Stop Blaming Lack of Willpower for Our Obesity Crisis

26/06/2012 17:47 BST | Updated 26/08/2012 10:12 BST

What is the secret to being slim?

Many people will tell you that it's willpower. If you have willpower you can resist temptation, only eat foods that are good for you and live a healthy lifestyle.

I don't agree with this. In fact I think the willpower myth has undermined our efforts to manage obesity.

This sort of attitude to willpower is exemplified in coverage of a recent Cancer UK press release. It was reported that "two-thirds of overweight people know they are at increased risk of cancer but don't have the willpower to lose weight."

And so the myth is perpetuated: you are overweight because you lack willpower.

Not only is this incorrect, but it feeds into more sinister narratives about willpower being related to moral fibre and that people who lack willpower are simply "greedy".

But why do so many people lack willpower? Because we are hardwired to eat food when we see it.
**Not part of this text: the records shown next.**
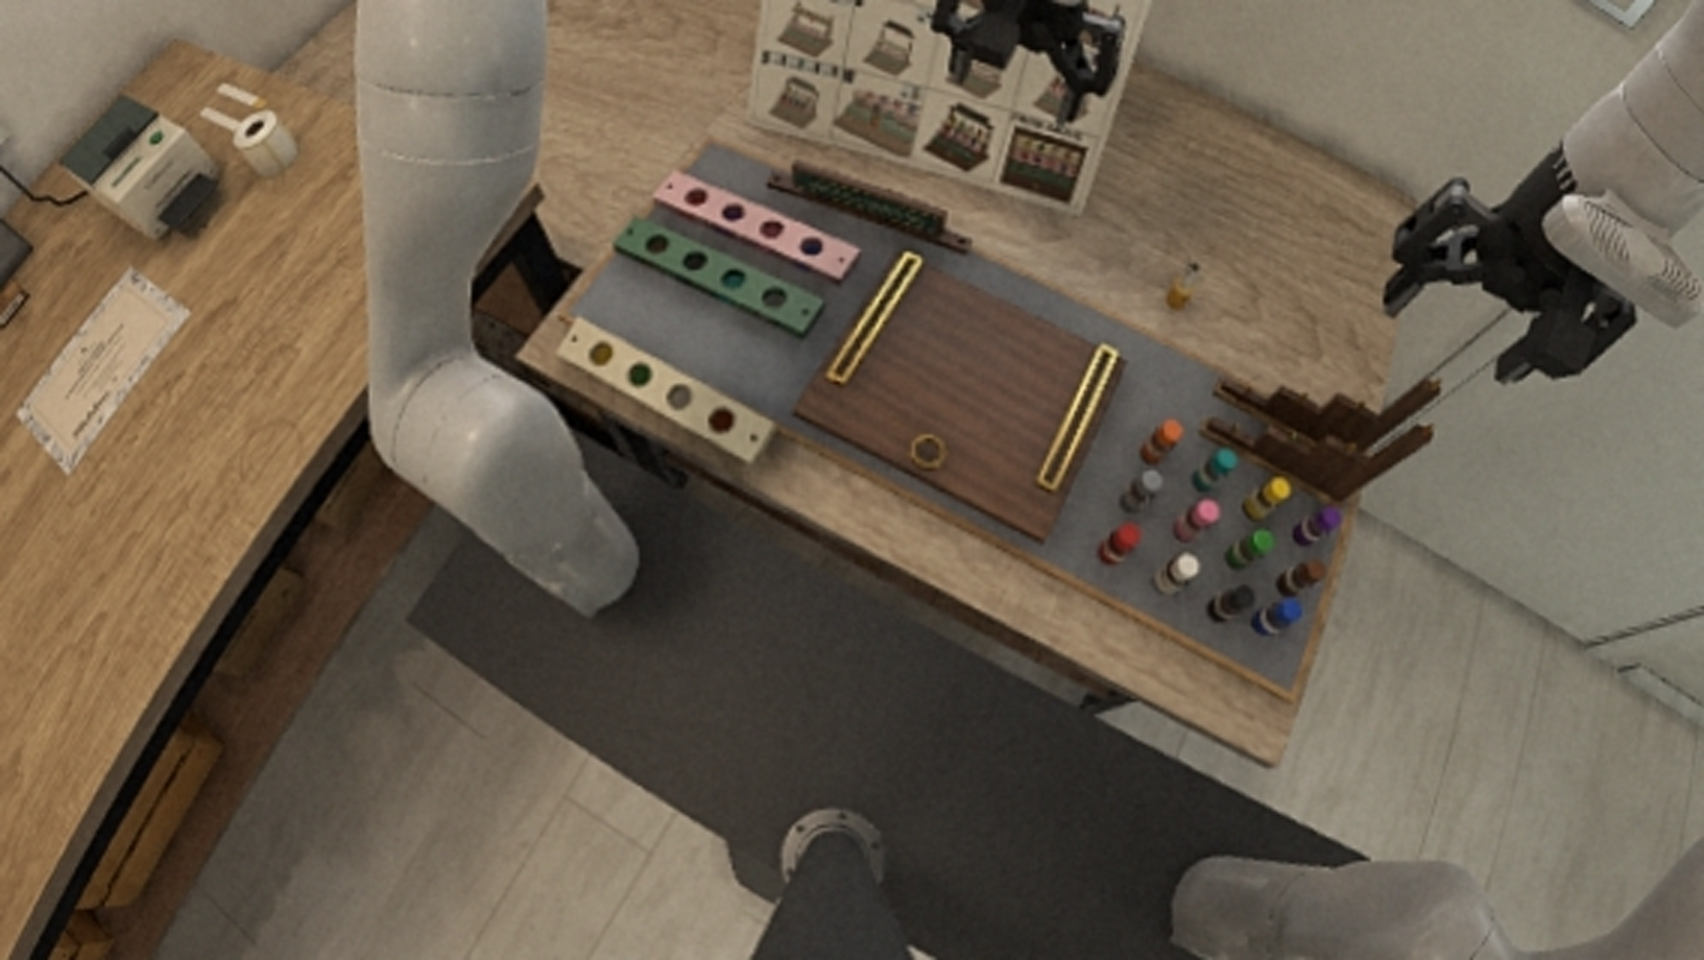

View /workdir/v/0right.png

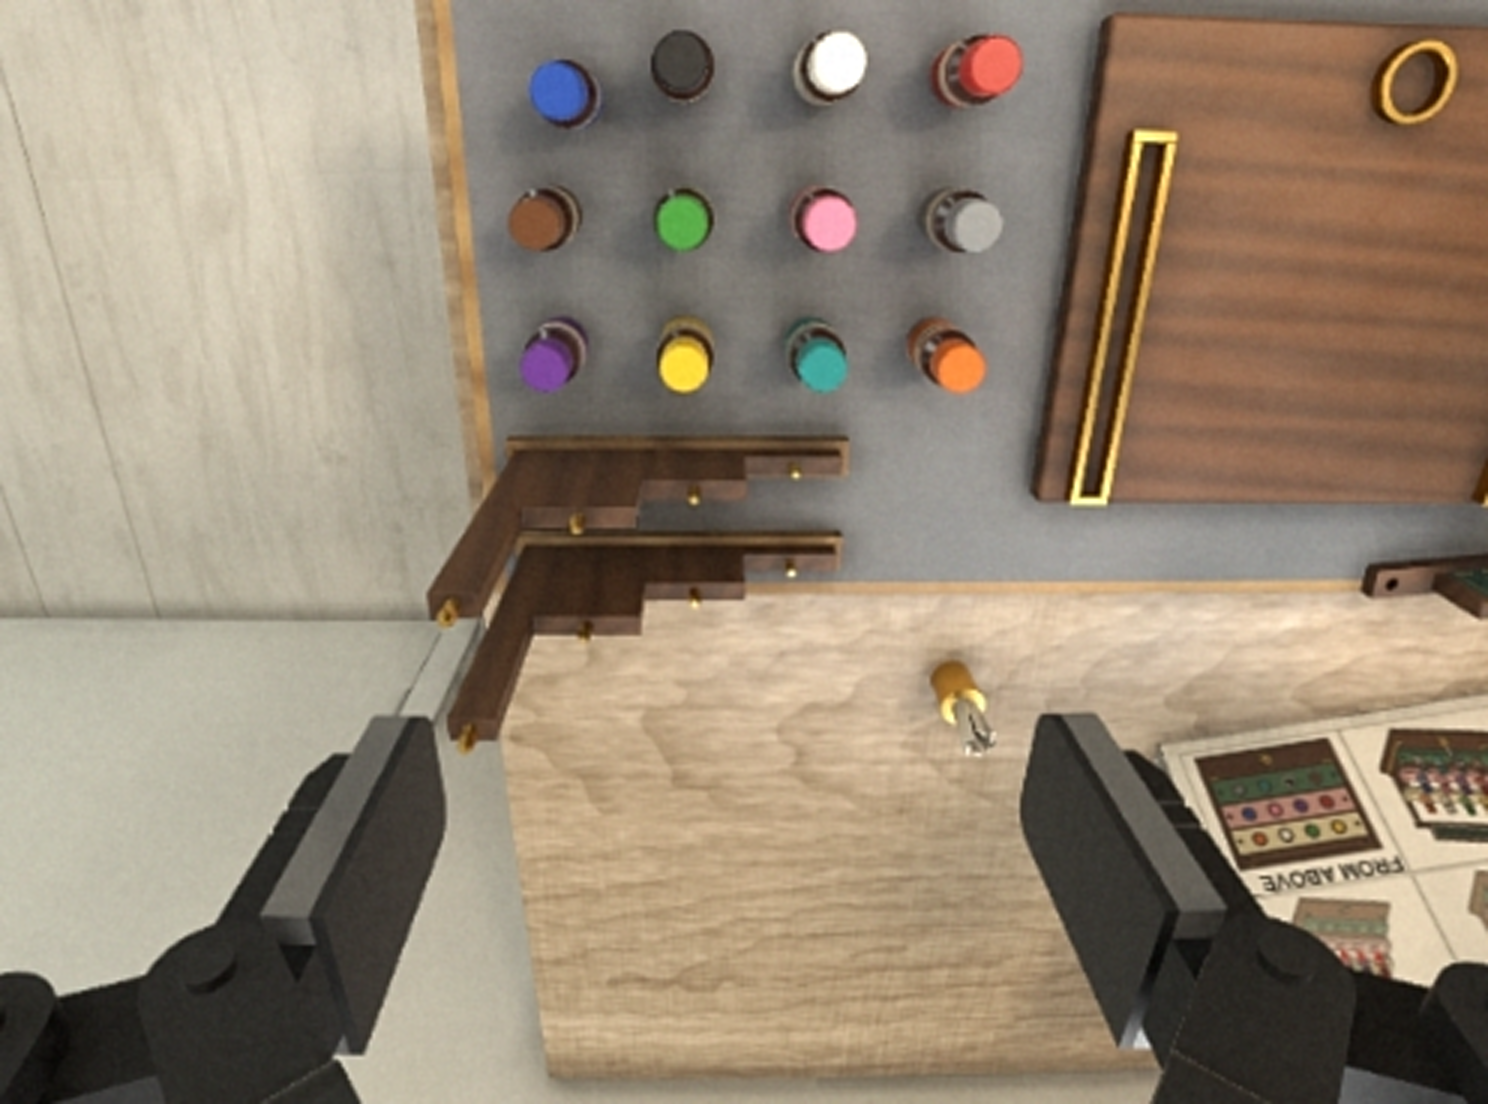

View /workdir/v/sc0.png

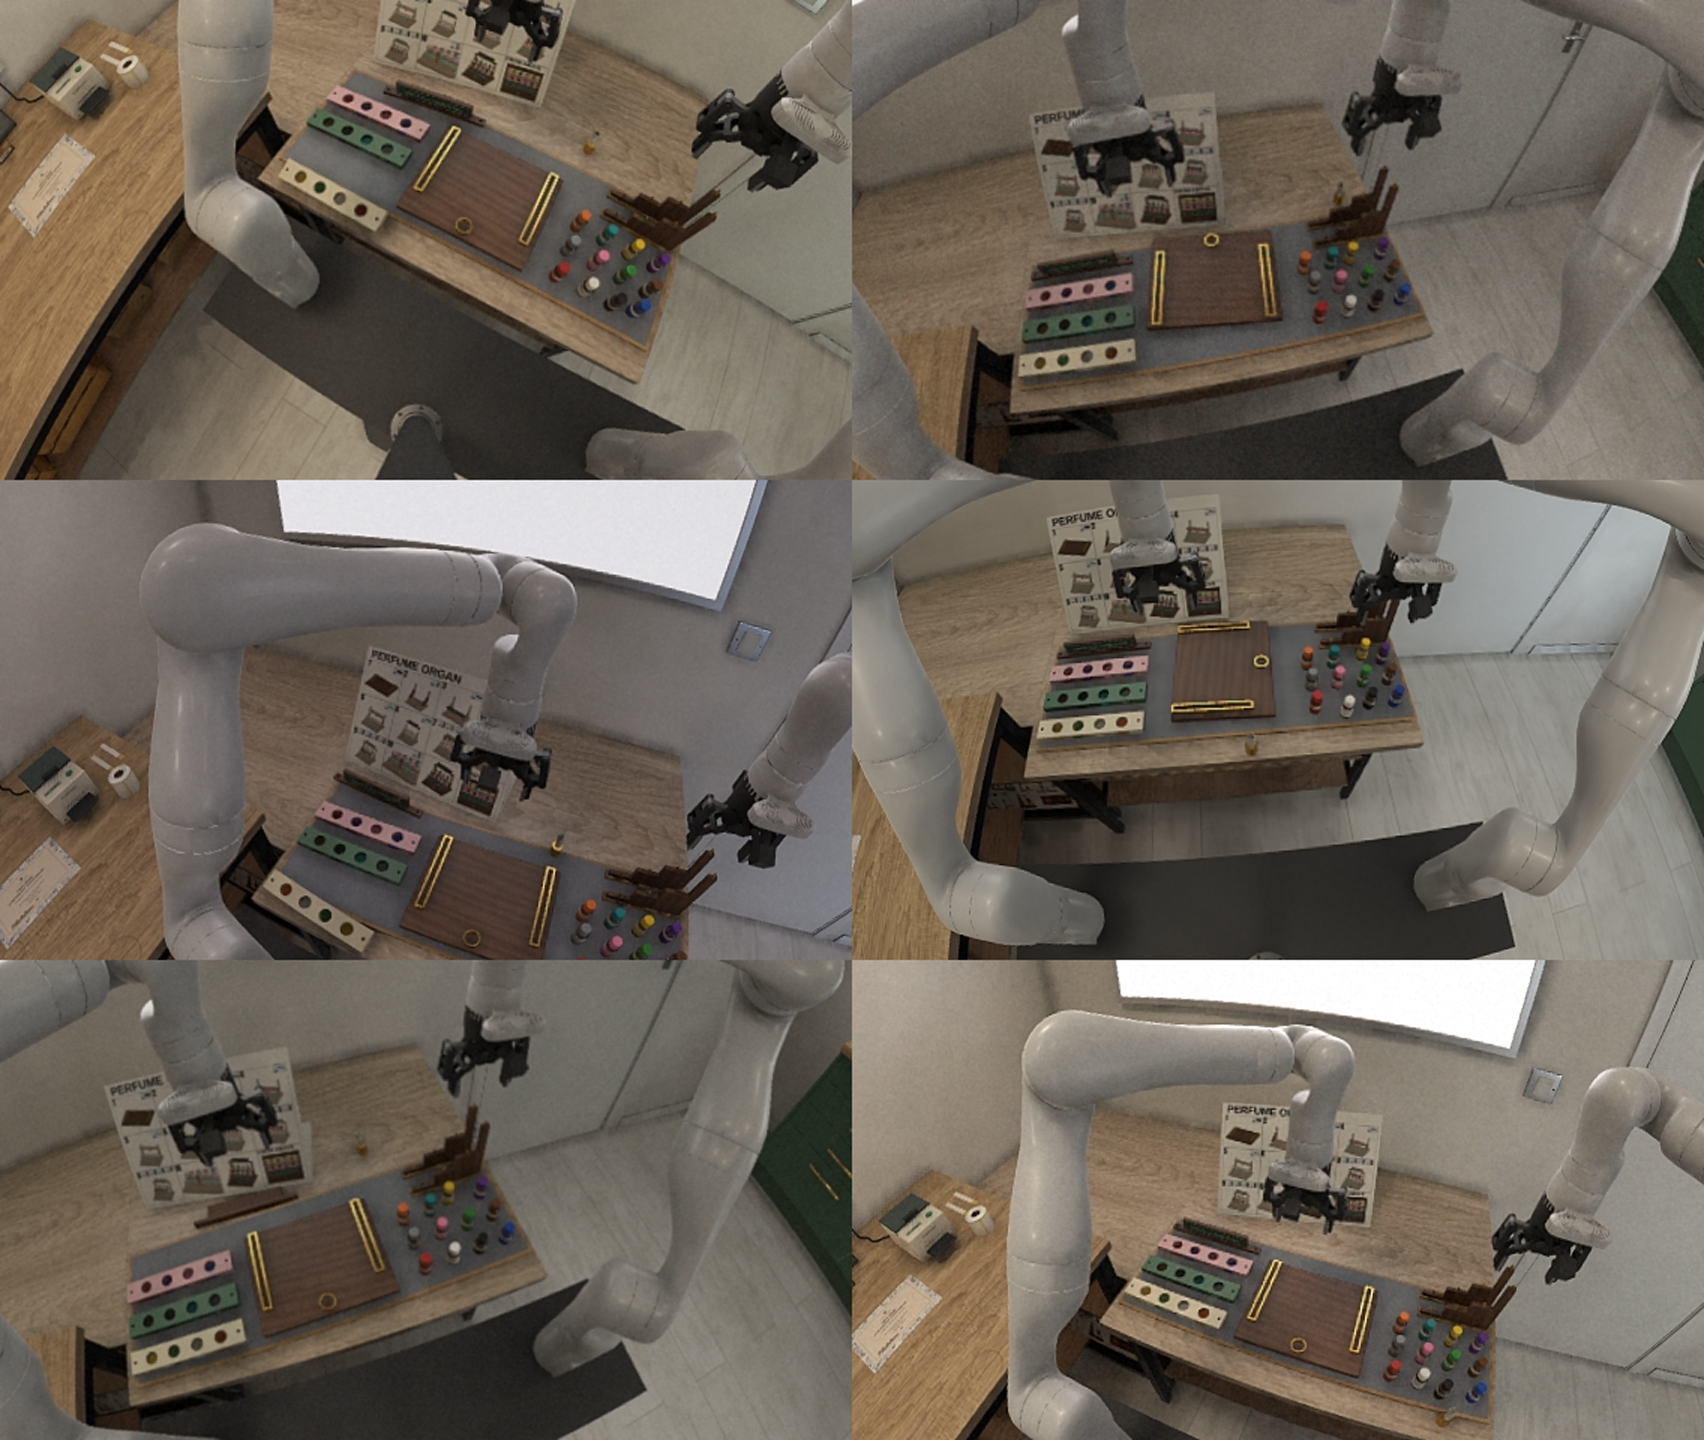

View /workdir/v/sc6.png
Our ancestors didn't live in such abundant times. They didn't know where their next meal was coming from. It made survival sense to eat as much as you could, when you could, to tide you over for times when food was scarce.

Of course, that makes no sense now in this era of fast food and 24 hour supermarkets. But that's the way it is. Therefore lack of willpower isn't a failing. It isn't about greed. It's simply the way we evolved.

But in our society, willpower is exaggerated in its importance because of the preponderance of "diet-based" solutions for weight loss.

What is a diet? It's a short-term reduction in eating in order to achieve weight loss. What this practically translates to, is cutting back on what you usually eat, which often includes things that you enjoy. Of course, not eating things you enjoy requires willpower.

And while some people can maintain this for a short time, most people cannot maintain it forever. Hence the phenomenon of yoyo dieting and the general lack of success that people have with dieting.

We can blame the failure of diets to work on a collective lack of willpower. But is it really a failure of willpower or an underlying failure of the diet as a means to lose weight? I say it's the diet that's at fault. If you can't stick to a deprivation diet it's because the diet is unreasonable, not because of some terrible moral failing.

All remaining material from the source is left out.